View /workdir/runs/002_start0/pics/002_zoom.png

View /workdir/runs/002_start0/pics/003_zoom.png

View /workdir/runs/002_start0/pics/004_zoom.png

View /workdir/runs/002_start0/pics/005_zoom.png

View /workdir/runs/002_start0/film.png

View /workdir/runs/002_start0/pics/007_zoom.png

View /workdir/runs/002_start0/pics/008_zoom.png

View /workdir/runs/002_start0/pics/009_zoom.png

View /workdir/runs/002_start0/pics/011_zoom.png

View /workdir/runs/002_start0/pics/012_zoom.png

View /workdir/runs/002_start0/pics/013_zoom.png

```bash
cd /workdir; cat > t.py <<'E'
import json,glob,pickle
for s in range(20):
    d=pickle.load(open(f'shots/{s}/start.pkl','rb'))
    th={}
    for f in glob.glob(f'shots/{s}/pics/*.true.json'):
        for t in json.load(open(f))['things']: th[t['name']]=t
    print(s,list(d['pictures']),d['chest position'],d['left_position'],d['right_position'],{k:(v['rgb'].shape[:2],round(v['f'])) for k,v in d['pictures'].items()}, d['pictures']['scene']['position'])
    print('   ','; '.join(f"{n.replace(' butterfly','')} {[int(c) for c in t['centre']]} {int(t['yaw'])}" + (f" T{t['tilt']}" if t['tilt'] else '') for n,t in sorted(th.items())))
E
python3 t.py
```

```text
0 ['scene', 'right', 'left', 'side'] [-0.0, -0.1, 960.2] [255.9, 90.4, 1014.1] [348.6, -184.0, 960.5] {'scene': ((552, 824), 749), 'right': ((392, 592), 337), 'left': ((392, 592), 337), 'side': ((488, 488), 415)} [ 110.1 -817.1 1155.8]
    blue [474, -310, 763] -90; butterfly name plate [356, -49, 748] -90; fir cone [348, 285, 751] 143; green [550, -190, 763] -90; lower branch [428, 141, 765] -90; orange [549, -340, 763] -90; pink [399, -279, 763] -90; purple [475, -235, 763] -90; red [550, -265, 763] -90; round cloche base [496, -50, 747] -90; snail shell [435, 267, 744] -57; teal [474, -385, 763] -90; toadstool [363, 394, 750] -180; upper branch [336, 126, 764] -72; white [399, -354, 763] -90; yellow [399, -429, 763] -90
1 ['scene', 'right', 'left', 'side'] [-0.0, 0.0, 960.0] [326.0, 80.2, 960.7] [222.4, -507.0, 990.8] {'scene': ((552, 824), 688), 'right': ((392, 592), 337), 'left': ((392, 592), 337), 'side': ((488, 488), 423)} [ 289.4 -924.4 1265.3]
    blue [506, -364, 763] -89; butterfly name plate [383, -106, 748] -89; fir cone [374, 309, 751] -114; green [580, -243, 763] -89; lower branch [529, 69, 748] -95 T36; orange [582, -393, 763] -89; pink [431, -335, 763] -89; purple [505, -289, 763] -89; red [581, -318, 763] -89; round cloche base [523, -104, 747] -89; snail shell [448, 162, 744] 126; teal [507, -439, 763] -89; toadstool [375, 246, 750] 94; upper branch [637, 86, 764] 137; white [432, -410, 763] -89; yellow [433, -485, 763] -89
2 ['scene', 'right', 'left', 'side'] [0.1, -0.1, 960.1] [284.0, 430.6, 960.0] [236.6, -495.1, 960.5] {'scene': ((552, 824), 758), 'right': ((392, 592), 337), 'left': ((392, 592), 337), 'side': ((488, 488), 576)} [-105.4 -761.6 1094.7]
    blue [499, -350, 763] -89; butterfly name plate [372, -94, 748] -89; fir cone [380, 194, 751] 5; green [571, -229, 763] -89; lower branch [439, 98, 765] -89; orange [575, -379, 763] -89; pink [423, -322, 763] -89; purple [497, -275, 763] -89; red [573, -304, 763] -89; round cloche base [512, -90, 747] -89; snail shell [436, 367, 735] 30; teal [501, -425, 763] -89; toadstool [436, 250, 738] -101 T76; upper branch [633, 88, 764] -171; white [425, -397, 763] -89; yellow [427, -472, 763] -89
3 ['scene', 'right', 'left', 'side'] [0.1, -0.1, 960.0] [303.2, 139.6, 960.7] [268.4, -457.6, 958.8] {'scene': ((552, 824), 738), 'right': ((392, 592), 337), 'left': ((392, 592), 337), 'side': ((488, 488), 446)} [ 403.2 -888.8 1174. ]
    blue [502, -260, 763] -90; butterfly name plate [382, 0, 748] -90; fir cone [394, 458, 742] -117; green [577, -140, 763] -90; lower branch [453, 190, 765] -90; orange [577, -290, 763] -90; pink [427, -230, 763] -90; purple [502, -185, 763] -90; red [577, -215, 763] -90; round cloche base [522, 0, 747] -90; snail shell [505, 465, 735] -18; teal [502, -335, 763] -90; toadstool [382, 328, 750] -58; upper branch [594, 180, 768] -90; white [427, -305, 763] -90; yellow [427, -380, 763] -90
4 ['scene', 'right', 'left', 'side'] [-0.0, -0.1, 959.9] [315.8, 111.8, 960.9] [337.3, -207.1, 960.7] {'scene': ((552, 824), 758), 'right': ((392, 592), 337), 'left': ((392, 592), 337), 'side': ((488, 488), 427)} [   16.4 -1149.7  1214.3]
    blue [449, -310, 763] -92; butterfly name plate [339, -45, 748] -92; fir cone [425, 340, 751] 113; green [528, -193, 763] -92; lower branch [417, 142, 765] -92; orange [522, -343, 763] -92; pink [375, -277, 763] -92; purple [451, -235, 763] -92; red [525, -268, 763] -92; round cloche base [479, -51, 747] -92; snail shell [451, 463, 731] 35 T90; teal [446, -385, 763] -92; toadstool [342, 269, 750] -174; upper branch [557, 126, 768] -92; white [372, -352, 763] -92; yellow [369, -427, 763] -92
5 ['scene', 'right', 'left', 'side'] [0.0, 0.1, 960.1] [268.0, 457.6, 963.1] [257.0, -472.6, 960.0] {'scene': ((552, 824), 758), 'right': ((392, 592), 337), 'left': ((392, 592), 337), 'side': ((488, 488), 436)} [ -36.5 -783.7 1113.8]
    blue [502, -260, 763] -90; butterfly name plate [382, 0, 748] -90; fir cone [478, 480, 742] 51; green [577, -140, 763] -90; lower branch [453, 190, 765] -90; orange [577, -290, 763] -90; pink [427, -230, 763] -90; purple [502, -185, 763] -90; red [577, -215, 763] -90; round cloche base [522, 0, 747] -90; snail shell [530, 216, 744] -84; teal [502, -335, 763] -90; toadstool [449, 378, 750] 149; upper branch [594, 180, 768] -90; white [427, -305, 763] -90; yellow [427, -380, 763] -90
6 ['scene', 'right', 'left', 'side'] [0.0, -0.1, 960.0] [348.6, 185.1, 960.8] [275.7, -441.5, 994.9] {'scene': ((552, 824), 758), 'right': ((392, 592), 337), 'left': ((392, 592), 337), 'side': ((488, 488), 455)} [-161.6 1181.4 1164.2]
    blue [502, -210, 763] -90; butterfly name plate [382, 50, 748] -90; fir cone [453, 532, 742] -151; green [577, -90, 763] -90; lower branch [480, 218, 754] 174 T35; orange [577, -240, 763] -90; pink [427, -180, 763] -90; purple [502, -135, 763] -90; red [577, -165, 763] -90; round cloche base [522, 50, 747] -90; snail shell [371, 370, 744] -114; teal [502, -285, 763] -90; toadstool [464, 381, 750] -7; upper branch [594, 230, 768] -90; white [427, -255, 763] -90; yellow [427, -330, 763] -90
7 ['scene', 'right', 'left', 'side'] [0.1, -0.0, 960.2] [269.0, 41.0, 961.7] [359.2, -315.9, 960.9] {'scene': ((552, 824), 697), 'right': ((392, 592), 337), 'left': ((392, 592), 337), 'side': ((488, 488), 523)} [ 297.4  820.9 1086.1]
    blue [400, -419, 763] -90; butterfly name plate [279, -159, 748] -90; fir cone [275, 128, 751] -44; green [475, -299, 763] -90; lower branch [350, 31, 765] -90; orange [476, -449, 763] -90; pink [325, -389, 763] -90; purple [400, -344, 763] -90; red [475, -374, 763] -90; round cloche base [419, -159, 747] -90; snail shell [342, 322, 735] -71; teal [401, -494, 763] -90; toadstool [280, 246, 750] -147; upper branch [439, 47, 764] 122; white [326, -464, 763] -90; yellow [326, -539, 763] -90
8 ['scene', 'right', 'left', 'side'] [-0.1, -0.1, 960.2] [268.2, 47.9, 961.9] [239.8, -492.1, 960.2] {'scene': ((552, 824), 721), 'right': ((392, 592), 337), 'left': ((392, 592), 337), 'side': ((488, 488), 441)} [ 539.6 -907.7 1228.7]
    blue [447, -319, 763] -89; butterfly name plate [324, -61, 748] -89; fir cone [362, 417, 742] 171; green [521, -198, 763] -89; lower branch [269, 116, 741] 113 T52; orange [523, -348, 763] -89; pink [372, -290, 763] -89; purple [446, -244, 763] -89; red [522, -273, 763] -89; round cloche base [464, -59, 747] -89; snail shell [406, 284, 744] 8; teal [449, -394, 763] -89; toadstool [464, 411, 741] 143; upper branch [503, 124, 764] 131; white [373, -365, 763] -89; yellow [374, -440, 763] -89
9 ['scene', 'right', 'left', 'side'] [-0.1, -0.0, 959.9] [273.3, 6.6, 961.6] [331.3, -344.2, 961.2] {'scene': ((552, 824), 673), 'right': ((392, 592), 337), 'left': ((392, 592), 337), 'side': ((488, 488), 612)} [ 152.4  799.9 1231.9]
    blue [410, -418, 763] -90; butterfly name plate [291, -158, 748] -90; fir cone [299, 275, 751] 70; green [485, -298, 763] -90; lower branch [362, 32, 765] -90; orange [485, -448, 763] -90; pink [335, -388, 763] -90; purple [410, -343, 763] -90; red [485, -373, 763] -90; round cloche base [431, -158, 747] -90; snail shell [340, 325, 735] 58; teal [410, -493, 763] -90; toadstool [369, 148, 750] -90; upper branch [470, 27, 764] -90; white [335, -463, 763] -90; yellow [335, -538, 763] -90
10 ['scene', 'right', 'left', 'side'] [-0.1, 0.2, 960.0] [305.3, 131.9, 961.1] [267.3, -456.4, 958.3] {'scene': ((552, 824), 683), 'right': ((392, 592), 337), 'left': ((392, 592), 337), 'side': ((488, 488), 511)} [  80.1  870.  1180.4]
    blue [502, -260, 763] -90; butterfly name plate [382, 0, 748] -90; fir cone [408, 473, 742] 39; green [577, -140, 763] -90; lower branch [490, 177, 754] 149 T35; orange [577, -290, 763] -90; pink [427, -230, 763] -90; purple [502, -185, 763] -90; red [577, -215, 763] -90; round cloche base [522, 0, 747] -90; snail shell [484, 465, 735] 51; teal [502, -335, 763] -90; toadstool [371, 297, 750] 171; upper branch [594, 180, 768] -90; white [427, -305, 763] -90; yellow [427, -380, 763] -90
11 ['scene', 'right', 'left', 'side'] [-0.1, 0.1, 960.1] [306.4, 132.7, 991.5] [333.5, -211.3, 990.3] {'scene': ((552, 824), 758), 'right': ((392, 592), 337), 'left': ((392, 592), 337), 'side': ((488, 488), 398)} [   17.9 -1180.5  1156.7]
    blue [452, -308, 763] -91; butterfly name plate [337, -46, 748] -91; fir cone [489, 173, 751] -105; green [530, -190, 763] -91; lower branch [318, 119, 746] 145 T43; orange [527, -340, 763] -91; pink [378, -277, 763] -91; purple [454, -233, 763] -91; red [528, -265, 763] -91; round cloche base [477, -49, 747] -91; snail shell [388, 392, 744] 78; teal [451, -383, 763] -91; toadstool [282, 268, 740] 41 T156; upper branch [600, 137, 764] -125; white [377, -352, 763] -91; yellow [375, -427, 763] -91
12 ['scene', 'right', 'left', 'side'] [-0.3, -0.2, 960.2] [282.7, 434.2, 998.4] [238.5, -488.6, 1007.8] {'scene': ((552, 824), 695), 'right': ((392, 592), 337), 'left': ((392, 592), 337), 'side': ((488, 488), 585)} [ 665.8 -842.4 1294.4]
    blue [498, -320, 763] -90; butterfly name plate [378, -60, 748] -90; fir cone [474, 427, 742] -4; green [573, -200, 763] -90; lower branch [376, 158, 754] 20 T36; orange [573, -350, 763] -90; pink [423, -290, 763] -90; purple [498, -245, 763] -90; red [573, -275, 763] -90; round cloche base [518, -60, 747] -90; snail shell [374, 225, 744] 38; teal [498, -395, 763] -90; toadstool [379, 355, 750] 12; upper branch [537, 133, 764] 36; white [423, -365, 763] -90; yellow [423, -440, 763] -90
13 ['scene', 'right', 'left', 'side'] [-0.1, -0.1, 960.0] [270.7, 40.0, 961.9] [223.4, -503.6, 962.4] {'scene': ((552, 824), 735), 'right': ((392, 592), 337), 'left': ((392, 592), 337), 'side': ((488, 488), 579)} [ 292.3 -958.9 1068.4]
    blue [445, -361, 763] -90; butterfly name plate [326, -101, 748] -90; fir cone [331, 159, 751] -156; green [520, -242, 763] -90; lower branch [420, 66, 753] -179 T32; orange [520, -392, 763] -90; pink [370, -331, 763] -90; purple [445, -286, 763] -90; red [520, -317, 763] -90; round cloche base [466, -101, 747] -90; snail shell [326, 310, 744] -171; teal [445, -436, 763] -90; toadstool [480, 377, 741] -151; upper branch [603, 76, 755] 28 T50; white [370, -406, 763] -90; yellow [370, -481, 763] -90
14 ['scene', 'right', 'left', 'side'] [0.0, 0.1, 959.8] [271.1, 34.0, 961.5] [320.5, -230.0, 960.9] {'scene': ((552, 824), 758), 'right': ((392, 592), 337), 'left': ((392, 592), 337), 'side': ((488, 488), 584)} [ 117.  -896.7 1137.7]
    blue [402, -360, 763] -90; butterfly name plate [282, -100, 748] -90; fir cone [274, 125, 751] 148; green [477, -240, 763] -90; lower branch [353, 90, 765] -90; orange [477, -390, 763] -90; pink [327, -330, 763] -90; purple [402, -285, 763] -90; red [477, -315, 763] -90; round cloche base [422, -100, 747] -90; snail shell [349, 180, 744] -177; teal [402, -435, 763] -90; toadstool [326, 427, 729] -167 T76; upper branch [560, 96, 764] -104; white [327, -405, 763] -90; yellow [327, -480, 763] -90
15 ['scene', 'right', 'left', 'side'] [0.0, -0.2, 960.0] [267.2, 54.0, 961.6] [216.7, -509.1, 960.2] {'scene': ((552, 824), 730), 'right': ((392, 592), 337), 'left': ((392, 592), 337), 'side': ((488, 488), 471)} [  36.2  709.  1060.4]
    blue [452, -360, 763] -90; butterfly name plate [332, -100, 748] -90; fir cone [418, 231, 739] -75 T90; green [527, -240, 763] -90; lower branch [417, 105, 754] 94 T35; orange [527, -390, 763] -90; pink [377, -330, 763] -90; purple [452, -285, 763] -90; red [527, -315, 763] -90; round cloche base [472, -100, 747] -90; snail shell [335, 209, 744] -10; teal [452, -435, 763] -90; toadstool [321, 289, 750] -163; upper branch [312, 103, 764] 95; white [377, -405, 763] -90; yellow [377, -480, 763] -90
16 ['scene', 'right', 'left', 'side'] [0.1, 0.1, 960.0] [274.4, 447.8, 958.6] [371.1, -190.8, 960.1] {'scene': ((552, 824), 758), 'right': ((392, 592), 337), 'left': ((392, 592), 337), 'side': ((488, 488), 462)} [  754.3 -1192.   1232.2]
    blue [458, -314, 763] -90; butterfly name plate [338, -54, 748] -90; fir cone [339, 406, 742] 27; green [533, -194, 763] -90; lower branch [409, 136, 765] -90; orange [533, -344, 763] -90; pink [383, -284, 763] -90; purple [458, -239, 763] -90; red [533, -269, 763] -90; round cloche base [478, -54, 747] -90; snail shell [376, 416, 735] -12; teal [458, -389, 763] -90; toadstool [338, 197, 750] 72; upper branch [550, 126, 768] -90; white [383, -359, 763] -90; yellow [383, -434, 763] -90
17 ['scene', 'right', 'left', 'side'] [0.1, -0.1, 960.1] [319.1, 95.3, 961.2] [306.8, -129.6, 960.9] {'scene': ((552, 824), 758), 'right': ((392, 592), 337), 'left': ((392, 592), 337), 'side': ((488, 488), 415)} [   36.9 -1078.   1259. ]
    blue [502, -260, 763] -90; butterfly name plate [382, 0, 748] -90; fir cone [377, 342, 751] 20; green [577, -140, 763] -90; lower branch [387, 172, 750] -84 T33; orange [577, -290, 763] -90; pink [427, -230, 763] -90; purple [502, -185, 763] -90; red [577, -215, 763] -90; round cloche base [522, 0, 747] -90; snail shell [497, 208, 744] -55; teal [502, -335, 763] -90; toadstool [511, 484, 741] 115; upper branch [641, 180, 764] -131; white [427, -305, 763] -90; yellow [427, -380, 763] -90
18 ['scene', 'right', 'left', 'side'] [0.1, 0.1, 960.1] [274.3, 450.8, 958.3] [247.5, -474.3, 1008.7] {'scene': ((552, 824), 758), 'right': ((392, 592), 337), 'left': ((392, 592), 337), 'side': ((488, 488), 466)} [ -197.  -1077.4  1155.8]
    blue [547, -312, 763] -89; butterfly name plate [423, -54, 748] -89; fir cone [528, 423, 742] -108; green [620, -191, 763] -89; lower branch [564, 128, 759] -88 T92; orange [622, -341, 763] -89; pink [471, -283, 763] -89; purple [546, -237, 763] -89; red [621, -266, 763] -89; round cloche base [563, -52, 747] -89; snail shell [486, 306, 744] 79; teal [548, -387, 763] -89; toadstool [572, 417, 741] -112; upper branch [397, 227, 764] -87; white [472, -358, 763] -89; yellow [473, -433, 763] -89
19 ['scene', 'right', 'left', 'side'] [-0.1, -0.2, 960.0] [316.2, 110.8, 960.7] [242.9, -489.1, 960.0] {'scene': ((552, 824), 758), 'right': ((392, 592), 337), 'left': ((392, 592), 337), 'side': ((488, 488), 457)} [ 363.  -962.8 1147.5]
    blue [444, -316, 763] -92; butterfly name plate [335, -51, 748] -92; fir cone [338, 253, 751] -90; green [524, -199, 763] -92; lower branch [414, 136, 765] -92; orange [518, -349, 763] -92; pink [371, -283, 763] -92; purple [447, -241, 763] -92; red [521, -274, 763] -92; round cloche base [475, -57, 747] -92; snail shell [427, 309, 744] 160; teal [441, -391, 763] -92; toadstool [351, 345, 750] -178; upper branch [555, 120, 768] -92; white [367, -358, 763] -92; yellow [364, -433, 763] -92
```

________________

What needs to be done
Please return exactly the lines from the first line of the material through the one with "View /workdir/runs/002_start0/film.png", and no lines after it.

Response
View /workdir/runs/002_start0/pics/002_zoom.png

View /workdir/runs/002_start0/pics/003_zoom.png

View /workdir/runs/002_start0/pics/004_zoom.png

View /workdir/runs/002_start0/pics/005_zoom.png

View /workdir/runs/002_start0/film.png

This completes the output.